I felt wrong sitting at my youth group’s bonfire, throwing the VHS-horror game Nightmare into the fire and my cousins saying, “Go to hell, Satan”, all while thinking of how crazy Loomis was in Halloween 5 instead of joining in the anti-horror festivities. It was at that moment that I had a realization: I did not buy into the hatred disguised as faith that was presented to me growing up. In life, we have very few truly profound moments. Maybe the birth of a child, getting married or seeing Justin Benson and Aaron Moorhead’s Spring. But aside from those moments, to say something truly magical happens in life is silly to me.

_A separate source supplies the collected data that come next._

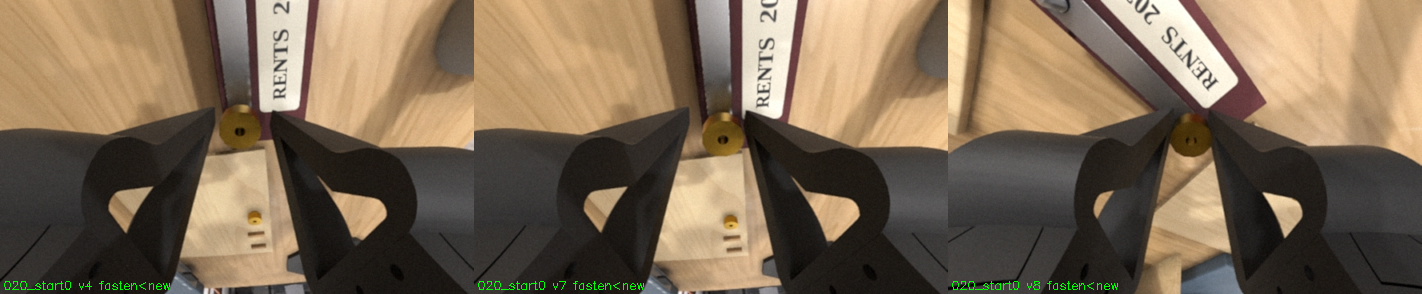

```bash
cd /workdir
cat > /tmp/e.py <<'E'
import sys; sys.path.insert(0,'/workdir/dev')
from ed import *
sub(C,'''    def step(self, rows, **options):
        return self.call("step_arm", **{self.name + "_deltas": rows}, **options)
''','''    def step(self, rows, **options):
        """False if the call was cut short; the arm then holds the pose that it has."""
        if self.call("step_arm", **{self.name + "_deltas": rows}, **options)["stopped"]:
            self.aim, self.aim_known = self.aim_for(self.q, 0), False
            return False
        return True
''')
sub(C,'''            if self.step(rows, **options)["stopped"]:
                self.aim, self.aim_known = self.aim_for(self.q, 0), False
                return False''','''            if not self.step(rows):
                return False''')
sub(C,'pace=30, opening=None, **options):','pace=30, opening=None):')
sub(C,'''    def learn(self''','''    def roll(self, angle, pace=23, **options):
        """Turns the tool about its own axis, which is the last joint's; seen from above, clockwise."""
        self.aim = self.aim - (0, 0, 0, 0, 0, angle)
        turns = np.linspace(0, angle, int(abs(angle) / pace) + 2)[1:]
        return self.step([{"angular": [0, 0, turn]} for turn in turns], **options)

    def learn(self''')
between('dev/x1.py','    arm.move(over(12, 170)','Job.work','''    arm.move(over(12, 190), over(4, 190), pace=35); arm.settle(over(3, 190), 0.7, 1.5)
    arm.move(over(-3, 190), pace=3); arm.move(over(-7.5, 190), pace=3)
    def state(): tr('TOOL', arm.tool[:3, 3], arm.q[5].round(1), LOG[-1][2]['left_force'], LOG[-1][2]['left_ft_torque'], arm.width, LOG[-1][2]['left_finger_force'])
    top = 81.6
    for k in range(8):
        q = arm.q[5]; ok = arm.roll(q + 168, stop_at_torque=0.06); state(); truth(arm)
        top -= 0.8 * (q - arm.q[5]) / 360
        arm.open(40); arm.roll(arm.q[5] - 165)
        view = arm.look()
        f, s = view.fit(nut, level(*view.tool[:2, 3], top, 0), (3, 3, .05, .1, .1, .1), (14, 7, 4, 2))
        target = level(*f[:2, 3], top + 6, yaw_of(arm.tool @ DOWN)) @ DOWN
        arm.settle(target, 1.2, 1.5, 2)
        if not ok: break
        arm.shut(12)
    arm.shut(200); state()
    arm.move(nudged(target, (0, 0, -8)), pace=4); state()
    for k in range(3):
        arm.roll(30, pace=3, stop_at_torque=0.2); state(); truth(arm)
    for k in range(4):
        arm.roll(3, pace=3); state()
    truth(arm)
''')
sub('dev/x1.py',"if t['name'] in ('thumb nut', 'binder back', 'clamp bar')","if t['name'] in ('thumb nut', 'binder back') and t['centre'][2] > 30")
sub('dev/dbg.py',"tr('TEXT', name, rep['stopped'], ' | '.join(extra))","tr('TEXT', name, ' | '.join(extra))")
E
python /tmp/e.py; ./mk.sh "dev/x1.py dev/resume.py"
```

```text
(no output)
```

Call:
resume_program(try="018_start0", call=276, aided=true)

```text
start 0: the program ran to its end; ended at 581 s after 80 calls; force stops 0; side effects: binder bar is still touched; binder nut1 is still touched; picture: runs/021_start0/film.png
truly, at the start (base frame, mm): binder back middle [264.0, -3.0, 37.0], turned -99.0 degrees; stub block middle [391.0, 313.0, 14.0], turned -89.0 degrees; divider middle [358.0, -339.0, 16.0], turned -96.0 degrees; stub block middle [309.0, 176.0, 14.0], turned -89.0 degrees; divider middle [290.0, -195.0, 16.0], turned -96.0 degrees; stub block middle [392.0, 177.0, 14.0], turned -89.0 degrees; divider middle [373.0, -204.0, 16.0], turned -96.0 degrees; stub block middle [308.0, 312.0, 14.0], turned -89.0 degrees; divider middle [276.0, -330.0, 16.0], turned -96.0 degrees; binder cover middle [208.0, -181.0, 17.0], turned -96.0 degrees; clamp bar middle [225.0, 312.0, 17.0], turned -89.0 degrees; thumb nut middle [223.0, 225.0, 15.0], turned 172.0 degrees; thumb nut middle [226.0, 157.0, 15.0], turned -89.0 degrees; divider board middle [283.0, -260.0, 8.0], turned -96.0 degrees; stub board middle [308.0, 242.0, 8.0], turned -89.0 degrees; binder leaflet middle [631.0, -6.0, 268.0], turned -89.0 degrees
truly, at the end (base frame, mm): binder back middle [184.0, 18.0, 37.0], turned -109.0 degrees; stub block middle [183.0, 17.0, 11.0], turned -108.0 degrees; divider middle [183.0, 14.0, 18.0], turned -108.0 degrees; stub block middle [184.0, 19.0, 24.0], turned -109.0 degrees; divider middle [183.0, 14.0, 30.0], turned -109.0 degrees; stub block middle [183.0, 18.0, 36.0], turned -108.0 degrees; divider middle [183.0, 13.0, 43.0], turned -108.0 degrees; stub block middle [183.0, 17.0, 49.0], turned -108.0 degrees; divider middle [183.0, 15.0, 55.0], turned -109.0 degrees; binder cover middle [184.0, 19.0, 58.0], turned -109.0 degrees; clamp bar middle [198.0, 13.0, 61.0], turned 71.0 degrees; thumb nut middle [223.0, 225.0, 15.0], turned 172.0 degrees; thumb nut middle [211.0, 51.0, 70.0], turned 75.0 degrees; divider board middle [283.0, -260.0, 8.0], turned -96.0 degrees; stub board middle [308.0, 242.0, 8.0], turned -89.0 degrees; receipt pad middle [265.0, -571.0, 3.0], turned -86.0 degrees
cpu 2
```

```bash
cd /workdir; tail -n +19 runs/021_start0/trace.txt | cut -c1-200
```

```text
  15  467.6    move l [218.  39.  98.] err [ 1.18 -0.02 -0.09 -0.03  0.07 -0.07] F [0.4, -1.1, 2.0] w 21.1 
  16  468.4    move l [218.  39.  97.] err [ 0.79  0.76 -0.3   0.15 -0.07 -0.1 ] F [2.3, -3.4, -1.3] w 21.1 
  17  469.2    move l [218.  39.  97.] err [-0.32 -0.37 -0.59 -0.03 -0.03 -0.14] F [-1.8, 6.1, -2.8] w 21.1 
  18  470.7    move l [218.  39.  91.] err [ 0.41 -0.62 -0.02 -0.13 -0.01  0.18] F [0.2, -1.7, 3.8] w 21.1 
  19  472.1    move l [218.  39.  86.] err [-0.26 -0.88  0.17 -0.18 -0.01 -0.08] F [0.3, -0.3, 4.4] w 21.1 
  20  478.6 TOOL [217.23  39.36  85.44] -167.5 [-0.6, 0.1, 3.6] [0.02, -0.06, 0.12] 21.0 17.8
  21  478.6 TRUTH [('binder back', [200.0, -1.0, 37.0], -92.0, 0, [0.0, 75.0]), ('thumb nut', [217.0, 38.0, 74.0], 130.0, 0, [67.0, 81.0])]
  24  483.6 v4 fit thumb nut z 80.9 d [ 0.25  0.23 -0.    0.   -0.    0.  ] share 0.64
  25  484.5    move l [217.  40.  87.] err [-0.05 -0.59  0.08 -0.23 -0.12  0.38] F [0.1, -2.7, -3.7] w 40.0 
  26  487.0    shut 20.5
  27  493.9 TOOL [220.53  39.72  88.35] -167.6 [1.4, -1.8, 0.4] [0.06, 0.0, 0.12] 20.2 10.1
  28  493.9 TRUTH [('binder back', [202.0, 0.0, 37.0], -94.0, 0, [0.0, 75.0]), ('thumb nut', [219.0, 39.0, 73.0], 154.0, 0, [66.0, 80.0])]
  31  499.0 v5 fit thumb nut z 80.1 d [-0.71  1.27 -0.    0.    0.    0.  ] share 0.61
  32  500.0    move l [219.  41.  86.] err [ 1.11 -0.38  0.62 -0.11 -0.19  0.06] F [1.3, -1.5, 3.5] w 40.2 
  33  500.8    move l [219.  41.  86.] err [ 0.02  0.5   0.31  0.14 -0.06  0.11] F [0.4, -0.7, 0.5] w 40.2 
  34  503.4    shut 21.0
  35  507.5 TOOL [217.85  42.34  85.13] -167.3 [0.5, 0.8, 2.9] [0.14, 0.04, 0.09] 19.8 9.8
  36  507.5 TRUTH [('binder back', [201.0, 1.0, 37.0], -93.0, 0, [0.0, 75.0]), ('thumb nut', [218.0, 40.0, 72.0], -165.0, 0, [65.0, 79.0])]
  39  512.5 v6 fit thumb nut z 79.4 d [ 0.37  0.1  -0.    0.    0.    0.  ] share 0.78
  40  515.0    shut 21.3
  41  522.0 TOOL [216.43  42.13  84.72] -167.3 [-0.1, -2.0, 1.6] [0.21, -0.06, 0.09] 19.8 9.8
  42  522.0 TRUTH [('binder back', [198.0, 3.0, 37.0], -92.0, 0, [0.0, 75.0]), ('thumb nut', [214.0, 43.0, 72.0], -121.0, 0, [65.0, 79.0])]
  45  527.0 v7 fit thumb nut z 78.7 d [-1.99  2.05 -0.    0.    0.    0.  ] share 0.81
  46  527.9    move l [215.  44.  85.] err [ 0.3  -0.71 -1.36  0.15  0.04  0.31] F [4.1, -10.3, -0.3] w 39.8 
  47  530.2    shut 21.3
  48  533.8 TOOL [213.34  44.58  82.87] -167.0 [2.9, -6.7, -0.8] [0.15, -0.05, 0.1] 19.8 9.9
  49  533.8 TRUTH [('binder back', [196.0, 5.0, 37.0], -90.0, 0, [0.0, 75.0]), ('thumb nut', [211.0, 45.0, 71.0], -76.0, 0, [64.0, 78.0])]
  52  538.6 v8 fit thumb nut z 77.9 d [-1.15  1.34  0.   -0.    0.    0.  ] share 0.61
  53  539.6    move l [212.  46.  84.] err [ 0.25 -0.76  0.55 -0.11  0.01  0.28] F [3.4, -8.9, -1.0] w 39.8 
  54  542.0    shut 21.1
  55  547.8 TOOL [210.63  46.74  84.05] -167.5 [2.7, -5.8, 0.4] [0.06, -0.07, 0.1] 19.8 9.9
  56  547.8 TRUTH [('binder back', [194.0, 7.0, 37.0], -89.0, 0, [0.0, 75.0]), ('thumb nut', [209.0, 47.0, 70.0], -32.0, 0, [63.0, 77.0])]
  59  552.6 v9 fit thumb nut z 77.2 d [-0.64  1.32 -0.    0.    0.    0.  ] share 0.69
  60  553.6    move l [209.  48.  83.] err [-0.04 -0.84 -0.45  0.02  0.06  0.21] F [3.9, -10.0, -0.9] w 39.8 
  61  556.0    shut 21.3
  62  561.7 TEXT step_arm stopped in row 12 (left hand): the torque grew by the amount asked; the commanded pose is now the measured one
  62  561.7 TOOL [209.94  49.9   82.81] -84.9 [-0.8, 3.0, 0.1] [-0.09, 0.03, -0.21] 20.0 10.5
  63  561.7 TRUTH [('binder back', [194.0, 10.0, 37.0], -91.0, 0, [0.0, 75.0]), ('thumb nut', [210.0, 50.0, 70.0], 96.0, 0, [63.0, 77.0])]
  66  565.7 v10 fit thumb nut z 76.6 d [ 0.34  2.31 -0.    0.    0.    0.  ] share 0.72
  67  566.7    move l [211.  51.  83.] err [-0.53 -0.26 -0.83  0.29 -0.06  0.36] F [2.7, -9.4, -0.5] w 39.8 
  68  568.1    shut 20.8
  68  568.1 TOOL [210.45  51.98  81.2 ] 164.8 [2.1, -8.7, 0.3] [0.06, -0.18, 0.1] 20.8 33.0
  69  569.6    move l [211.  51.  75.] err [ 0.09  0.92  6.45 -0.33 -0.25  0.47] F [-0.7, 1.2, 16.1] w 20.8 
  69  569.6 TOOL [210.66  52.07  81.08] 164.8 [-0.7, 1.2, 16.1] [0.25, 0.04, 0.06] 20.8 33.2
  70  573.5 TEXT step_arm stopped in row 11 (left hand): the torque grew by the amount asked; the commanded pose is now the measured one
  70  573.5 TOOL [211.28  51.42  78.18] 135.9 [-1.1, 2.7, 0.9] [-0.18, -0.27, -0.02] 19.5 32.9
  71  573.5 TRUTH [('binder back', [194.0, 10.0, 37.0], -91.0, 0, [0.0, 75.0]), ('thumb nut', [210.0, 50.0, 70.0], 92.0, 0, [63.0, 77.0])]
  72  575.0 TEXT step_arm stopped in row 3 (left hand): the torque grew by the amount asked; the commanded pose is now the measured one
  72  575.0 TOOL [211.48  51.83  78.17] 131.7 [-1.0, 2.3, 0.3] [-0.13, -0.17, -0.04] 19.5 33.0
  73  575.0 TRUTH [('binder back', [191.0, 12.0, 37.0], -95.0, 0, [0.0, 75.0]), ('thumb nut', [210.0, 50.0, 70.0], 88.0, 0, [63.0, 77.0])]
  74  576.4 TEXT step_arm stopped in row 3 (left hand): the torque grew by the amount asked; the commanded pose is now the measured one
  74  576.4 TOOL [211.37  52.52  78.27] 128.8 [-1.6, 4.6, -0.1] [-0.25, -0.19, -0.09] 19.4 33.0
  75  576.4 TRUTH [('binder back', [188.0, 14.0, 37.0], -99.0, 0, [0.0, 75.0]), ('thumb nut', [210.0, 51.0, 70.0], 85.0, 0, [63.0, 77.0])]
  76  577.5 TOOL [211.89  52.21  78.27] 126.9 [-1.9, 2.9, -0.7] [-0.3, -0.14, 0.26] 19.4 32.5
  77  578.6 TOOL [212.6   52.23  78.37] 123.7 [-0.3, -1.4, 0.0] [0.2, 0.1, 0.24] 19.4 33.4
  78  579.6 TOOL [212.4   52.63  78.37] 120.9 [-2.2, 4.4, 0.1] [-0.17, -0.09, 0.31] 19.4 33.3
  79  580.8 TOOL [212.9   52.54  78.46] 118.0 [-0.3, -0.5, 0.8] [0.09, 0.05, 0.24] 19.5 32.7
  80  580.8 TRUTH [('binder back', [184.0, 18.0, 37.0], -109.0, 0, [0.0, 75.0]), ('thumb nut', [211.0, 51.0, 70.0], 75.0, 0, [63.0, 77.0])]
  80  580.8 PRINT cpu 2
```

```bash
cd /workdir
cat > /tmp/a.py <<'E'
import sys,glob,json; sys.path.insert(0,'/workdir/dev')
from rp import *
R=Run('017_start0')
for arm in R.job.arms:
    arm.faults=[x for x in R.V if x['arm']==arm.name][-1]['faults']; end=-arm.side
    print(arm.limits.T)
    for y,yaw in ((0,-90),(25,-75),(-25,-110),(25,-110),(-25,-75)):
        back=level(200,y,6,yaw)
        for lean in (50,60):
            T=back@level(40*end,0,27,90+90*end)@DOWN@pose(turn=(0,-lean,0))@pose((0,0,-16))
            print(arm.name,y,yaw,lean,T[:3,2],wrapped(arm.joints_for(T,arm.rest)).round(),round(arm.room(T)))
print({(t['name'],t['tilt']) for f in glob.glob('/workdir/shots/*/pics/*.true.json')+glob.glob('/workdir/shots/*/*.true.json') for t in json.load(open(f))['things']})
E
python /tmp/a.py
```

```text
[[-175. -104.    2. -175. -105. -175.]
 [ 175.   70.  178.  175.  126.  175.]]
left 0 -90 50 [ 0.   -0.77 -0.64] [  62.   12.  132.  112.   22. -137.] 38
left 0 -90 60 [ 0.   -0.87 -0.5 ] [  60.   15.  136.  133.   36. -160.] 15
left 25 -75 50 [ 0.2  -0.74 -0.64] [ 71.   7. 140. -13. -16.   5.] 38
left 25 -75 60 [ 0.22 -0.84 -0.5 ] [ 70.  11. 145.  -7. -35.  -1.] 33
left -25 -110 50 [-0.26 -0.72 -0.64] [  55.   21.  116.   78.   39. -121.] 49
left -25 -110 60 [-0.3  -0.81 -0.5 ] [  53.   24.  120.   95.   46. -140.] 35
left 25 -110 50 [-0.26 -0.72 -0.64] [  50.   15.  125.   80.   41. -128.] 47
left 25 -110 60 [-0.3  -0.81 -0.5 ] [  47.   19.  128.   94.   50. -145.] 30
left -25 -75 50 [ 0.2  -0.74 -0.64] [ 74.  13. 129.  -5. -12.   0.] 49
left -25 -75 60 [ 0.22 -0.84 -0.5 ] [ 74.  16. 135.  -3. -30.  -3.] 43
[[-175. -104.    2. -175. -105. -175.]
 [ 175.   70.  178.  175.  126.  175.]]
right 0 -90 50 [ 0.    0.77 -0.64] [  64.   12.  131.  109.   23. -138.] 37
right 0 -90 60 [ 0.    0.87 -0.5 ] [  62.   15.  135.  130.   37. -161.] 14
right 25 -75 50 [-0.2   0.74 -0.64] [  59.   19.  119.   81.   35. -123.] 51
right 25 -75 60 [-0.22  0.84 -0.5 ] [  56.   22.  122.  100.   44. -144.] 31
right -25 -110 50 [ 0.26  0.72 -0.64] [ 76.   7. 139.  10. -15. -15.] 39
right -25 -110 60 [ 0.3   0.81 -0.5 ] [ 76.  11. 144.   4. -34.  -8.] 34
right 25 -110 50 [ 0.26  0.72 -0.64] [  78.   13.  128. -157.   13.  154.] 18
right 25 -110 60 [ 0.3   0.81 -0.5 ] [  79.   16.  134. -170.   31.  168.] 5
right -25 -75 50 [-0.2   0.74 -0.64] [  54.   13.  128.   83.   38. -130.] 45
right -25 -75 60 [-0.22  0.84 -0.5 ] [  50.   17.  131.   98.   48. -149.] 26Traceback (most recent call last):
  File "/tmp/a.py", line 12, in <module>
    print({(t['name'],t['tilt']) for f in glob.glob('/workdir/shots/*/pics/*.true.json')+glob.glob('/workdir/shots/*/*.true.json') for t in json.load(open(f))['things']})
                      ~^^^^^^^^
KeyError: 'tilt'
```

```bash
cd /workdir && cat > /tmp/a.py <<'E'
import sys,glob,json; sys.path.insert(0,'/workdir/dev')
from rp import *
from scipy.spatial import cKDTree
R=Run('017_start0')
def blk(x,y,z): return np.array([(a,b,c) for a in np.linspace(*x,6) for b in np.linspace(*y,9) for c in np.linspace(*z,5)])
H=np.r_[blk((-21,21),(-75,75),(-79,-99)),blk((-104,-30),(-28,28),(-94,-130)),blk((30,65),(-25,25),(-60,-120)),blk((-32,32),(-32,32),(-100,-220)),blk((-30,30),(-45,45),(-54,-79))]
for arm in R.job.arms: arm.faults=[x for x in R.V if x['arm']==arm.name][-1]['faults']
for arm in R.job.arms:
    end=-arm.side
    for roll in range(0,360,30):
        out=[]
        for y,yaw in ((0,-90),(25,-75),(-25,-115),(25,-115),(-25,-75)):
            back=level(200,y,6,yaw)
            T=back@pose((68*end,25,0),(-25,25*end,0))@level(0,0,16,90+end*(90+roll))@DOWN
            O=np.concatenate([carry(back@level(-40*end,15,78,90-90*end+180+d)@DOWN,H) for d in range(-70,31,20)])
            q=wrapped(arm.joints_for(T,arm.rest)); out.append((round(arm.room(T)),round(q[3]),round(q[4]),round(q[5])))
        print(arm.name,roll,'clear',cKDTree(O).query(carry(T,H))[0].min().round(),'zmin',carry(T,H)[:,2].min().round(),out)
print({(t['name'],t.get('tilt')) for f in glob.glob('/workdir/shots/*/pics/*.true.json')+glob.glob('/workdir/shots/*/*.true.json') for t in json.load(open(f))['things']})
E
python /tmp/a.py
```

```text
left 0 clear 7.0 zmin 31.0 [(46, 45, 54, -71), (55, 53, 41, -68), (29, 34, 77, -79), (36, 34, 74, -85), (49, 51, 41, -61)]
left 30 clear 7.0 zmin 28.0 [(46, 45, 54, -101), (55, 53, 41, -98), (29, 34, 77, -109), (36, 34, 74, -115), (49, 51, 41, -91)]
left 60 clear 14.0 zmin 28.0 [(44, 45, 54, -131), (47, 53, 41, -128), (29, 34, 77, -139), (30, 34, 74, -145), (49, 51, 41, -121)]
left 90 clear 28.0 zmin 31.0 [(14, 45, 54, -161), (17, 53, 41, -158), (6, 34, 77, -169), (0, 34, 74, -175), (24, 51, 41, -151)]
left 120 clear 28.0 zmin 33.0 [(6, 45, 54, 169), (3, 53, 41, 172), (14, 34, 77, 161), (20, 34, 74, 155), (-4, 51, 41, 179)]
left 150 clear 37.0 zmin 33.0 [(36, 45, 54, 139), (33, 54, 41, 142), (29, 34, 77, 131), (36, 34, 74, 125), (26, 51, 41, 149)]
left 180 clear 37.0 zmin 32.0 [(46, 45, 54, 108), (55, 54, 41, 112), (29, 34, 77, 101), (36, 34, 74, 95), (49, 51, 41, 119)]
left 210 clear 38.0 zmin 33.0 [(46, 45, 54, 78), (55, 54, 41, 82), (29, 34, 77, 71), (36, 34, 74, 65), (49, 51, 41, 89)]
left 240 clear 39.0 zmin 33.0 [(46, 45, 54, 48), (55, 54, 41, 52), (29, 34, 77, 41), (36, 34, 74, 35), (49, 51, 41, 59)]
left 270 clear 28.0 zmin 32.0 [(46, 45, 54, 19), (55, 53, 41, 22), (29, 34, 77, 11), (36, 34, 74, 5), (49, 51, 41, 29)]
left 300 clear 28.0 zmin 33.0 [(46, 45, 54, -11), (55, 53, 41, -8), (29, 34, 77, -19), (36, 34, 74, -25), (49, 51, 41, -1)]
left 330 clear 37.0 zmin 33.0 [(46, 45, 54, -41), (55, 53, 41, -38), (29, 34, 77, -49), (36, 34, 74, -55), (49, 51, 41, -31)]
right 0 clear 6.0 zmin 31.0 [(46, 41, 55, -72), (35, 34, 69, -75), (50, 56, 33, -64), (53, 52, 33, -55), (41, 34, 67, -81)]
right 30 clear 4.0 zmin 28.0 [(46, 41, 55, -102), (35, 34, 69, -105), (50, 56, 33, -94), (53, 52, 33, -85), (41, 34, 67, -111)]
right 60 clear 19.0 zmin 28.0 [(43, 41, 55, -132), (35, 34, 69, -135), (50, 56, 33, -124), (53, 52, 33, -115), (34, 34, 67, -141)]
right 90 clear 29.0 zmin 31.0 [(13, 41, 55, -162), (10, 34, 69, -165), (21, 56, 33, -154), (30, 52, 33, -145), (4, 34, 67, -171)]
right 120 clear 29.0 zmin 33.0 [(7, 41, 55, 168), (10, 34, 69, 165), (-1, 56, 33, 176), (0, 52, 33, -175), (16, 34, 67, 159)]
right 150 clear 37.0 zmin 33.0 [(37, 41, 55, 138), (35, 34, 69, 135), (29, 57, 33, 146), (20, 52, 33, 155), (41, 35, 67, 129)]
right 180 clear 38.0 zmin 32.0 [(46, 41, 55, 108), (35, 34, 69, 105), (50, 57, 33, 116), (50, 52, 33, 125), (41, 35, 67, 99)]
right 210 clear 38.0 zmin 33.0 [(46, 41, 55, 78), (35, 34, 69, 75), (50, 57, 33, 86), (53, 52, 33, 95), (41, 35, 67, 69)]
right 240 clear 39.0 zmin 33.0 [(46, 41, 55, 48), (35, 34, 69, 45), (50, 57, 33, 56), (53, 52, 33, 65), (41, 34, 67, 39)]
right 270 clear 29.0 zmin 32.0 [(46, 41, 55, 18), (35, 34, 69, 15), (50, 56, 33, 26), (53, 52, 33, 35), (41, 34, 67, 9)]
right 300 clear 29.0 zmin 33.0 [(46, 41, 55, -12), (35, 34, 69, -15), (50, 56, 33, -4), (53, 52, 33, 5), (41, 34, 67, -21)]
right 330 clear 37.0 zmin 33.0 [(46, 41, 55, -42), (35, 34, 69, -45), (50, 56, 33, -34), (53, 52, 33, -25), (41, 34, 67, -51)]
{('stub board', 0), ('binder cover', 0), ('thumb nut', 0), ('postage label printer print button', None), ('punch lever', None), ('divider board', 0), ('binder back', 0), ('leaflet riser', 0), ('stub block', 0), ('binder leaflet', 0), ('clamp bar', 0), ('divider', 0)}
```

That night though, as a 14-year old Jerry stared at the flames, burning so many things I loved, I felt bummed that my Pantera shirt was on fire, but at the same time, I felt free from the shackles of self-hatred that religion always brought me. I slept well for the first time in years that night, knowing that I was okay loving what I loved and that I was simply not one of those people. Don’t get me wrong, I still attended church. In fact, my father made me well into my late teens, until I left home when I was of age. But it was mostly because I could skateboard and play in crappy bands on Friday nights during youth group. Faith was non-existent to me and I knew where my heart was: In the hands of “The Shape”, Jason, Freddy, and so on.
It’s only when I discovered films like The Exorcist III [Featured Image], that I began to really find what I like to call my personal spirituality. Films that questioned faith and how we all feel really spoke to me. Though The Craft was a heightened, very dramatic look at witchcraft, I found something of a kindred feeling to the Wiccan and magick-based ideas and faith. I began reading books like Scott Cunningham’s Wicca: A Guide for the Solitary Practitioner and I felt that for once, I aligned with a form of faith that didn’t expect me to set fire to my VHS copy of Full Eclipse or Relentless, but instead, taught me that the world and nature were just as important as I was. I felt free. From that moment, films like Jacob’s Ladder, Frailty, and even more recently, Hereditary, really spoke to me about faith and what I believed.
Having let go of my religious upbringing, I allowed horror and genre storytelling to speak to me not only about faith, but about life in general. Even more recently, films like A.T. White’s Starfish, Daniel Egypt Mortimer’s Daniel Isn’t Real or Jennifer Kent’s The Babadook really hit home with me, causing me to evaluate what I really thought about life, death and loss/grief, in ways the traditional Christian upbringing never did. Instead of being told at youth group sleepovers that I would burn in hell if I didn’t pray to Jesus and his father, I was allowed, via horror, to examine my own mortality, faith, and lasting impact.
I don’t pretend to know the answers to life and I think people who say they do are, to put it bluntly: wrong. What I do know, is that the horror genre allows us to ask ourselves the important questions that so many other parts of life refuse to. To question what you’ve been raised in, to question what you believe and do not believe, and to find the answers yourself. I love it for that and I always will.